Su esposa puso en ese momento una cara de estupefacción tan grande que él supo que eran las primeras noticias que tenía sobre que Jana había estado casada. Y se preguntó por qué no le había dicho nada.
—Pues bueno. —El doctor Mallén volvió al tema anterior—. Imagínate el corredor que hemos establecido desde aquí: nos mandan a los tuberculosos y, a través de la Resistencia, nos envían también sulfamidas y estreptomicina para todos ellos; a cambio nosotros les enviamos los antibióticos, las gasas y el cloroformo para la maternidad de Elna. Así reparamos algo del mal que otros han hecho. No quiero ni imaginar cómo será un hospital militar, y menos a la hora de la cena. Y eso que soy médico.
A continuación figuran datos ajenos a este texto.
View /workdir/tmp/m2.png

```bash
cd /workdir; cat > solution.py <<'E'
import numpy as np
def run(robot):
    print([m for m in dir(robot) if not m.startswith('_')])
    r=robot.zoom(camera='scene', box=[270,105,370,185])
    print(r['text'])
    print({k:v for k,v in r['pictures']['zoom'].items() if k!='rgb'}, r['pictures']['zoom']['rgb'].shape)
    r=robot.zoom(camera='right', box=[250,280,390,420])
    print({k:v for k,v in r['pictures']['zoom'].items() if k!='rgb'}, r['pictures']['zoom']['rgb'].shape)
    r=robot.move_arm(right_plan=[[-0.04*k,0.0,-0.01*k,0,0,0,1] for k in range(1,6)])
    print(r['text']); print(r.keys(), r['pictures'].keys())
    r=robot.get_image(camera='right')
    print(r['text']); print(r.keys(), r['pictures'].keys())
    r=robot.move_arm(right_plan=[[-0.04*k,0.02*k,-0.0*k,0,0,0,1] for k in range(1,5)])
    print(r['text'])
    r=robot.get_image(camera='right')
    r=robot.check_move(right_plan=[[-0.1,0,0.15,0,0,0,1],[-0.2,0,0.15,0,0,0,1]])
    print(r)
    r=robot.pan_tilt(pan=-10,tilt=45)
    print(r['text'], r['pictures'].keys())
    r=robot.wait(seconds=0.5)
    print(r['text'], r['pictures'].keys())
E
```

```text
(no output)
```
Te veo bien, Laurent. —A Juste aquellas palabras le parecieron una excentricidad en aquellos momentos.
—No sé si me lo dices de broma. —No se resistió a comentárselo.
—¿Cómo están Solange y Maude? A Auguste ya lo veo hecho un hombrecito.
Juste bajó mucho la voz:
—Víctor, escucha. —Lo llamó por su nombre en vez de por su apellido, como era habitual que se refirieran a él—. Mañana llegará mi hija. Se ha quedado en la estación para aparentar normalidad, para que aún no se descubra que no estamos. Estará aquí antes de la hora de comer. Nuestras pertenencias las hemos facturado a Madrid.
Auguste se echó a llorar, entonces sí que parecía que lo había entendido todo. El pequeño de los Mallén le dijo que lo acompañara al cuarto de los juguetes, que le enseñaría su tren eléctrico.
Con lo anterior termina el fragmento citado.